Baca Juga :  Turun Gunung Berlebaran di Poso

“ Toleransi Guru Tua tinggi pada ilmu pengetahuan . Untuk mengisi kekurangan mata pelajaran ilmu pasti misalnya, pada guru yang beragama nasrasi yang akan mengisinya. Karena itu, Islam yang diwariskan oleh Guru Tua dan yang menjadi kebudayaan Islam di Alkhairat adalah Islam yang damai dan berpengetahuan ”

Di Kabupaten Poso misalnya, salah satu sekolah MA Alkhairaat di wilayah Kecamatan Lage, memiliki satu guru beragama Kristen yang mengajarkan Bahasa Inggris. Ustad Ibrahim, sekretaris Komda Alkhairaat Poso menyebutkan dalam berbagai kesempatan bahwa Guru Tua mewariskan pemahaman bahwa agama sebesar-besarnya adalah untuk kemanusiaan.

Ketua Utama Alkhairaat, H.S.Saggaf Bin Muhammad Aljufri dalam Haul Guru Tua ke 51 . Foto : Dok. Alkhairaat Poso.

Sementara itu, di berbagai kesempatan Ketua Umum Pengurus Besar (PB) Yayasan Perguruan Alkhairaat, Habib Ali bin Muhammad bin Idrus Al-Jufri mengungkapkan bahwa perguruan Alkhairaat telah menerapkan makna toleransi antar umat beragama sejak dahulu. Habib Ali mencontohkan, sejak masa pendiri Alkhairaat,  sudah ada sekolah-sekolah Alkhairaat yang menggunakan guru  yang beragama Kristen sebagai tenaga pengajar dan murid yang tidak beragama Islam bersekolah di Madrasah Alkhairaat.

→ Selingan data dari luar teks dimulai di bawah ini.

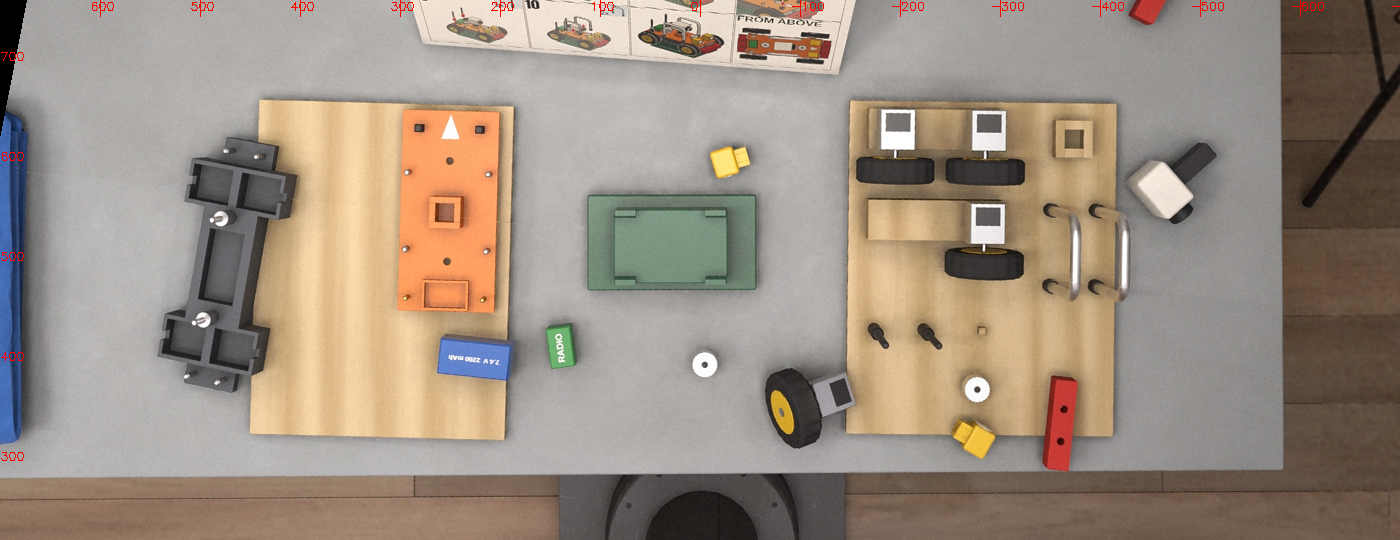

Kebudayaan Islam Alkhairaat di Sulawesi Tengah tentu menghadapi tantangan jaman, karena itu haul Guru Tua menjadi momentun tahunan yang menguatkan warisan sejarah yang diajarkan oleh Guru Tua di Alkhairaat, yaitu Islam yang toleran dan berpengetahuan.  Sumbangan Guru Tua pada pendidikan dan sikapnya membela Republik Indonesia bahkan sebelum merdeka dan saat diproklamasikan, mendorong GP Ansor Sulawesi Tengah mengusulkan Guru Tua menjadi Pahlawan Nasional.